After Scargill’s assassination attempt on the EPSR, no one need be in any doubt about the ability of ideas to have a decisive impact. Stalinist philistinism has had the last laugh inside the SLP, but it is welcome to it. The collective fight for revolutionary theory is the decisive battle, and as long as that fight is kept going, the ultimate struggle to build a triumphant mass new Bolshevik party is guaranteed success.

Royston Bull
Stockport

Left templates

The debate about the protest in the City (June 18) grows apace. Was it an orgy of lumpen behaviour or an incipiently revolutionary protest against the system? From my distant perspective, I would say it was both.

Much though they would like to, none of the left groups are really serving as a focus for protest against the system, and they seem a million miles from giving direction to the spontaneous outbursts that inevitably break out.

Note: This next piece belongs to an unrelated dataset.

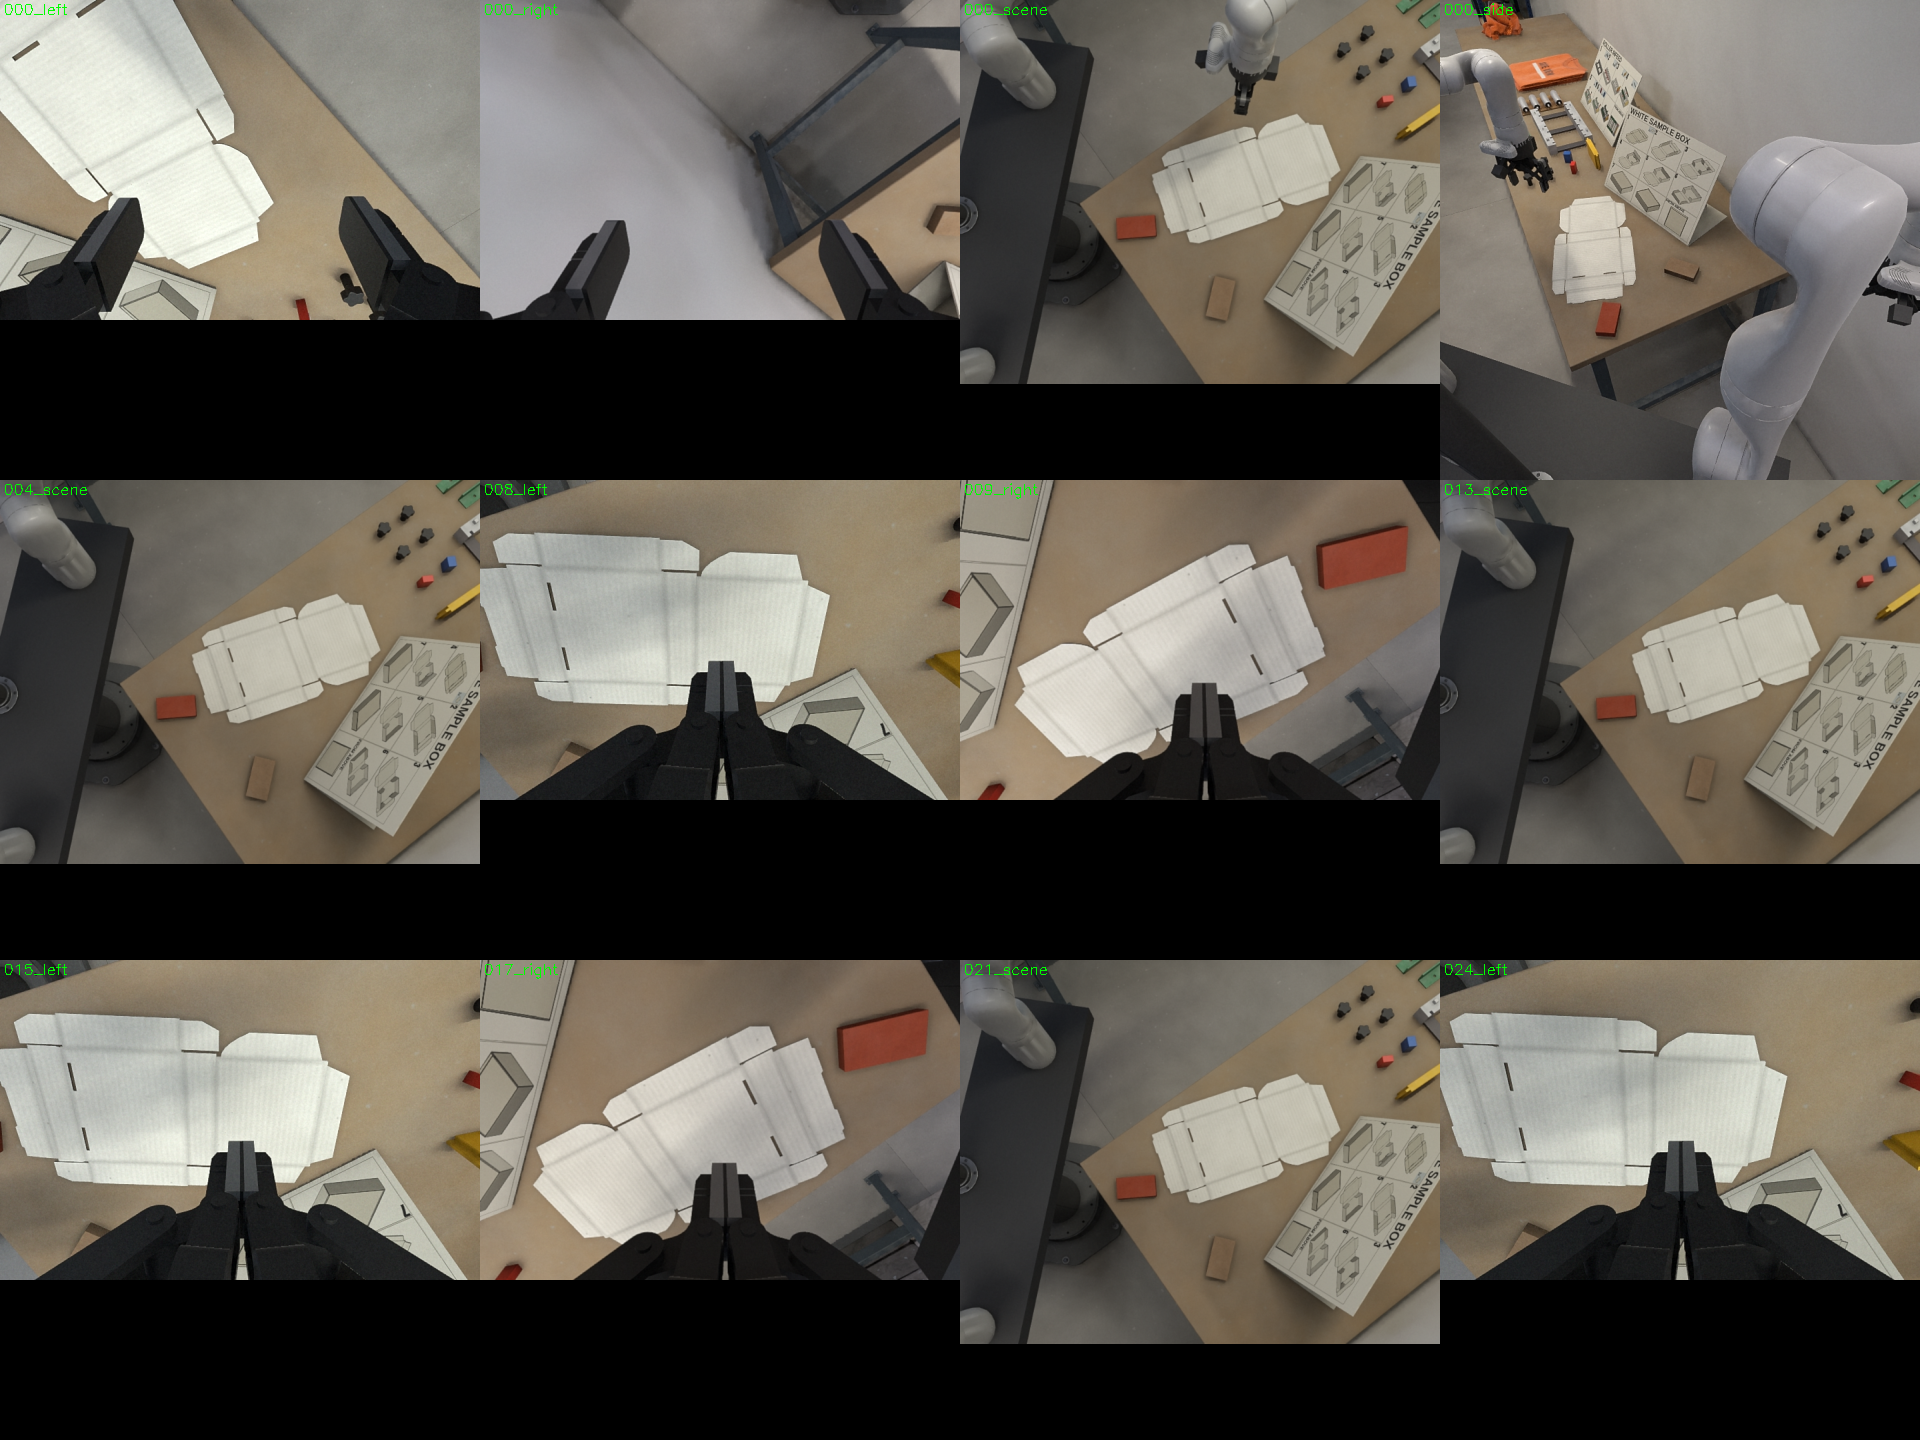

And many people, especially at this point in history, react at the individual level.

Crudely class struggle behaviour has been present in many places and on many occasions in history, sometime intermingled with impulses towards drunkenness, bloodlust, looting and so on. Russia and Ukraine in 1917 provide examples. With the breakdown of tsarism, peasants, often drunk, moved against landowners in many places, frequently amid scenes of bloodshed. Landowners, and those associated with them and with authority, such as village policemen, would be killed with a variety of farming implements and their houses burnt down. Sometimes their families would be killed too. The outbreak of peasant anger would sometimes manifest itself in additional ways, say, with anti-Jewish pogroms.

This kind of thing expressed long-standing resentments - some class-based, some not - as well as the purely destructive impulses of individuals. It had little or nothing to do with the agitation of political groups. Yet it played its part in the destruction of the tsarist order.

The Russian civil war also saw a lot of behaviour that was both crudely class-conscious and highly brutal. A good description of the atmosphere of the period can be found in the novel by Isaak Babel, Red Cavalry. Babel, a Jew, joined a Red Army cavalry unit and took part in the civil war and the Soviet-Polish war of 1920. He describes the brutality of the war and the casual violence practised by both reds and whites. Babel later died under arrest during the Stalinist period. He does not depict red cavalrymen as civilised proponents of Hegelian dialectic, but, to hear much of the contemporary left talk and write, you would think that they were, rather than vodka-swilling illiterates, whose wantonly destructive impulses were only just about held in check by their commanders.

The class struggle takes forms that are out of place in the editorial offices of leftwing newspapers in Britain. It may not fit the templates laid down by small leftwing groups. We should understand that that is the case.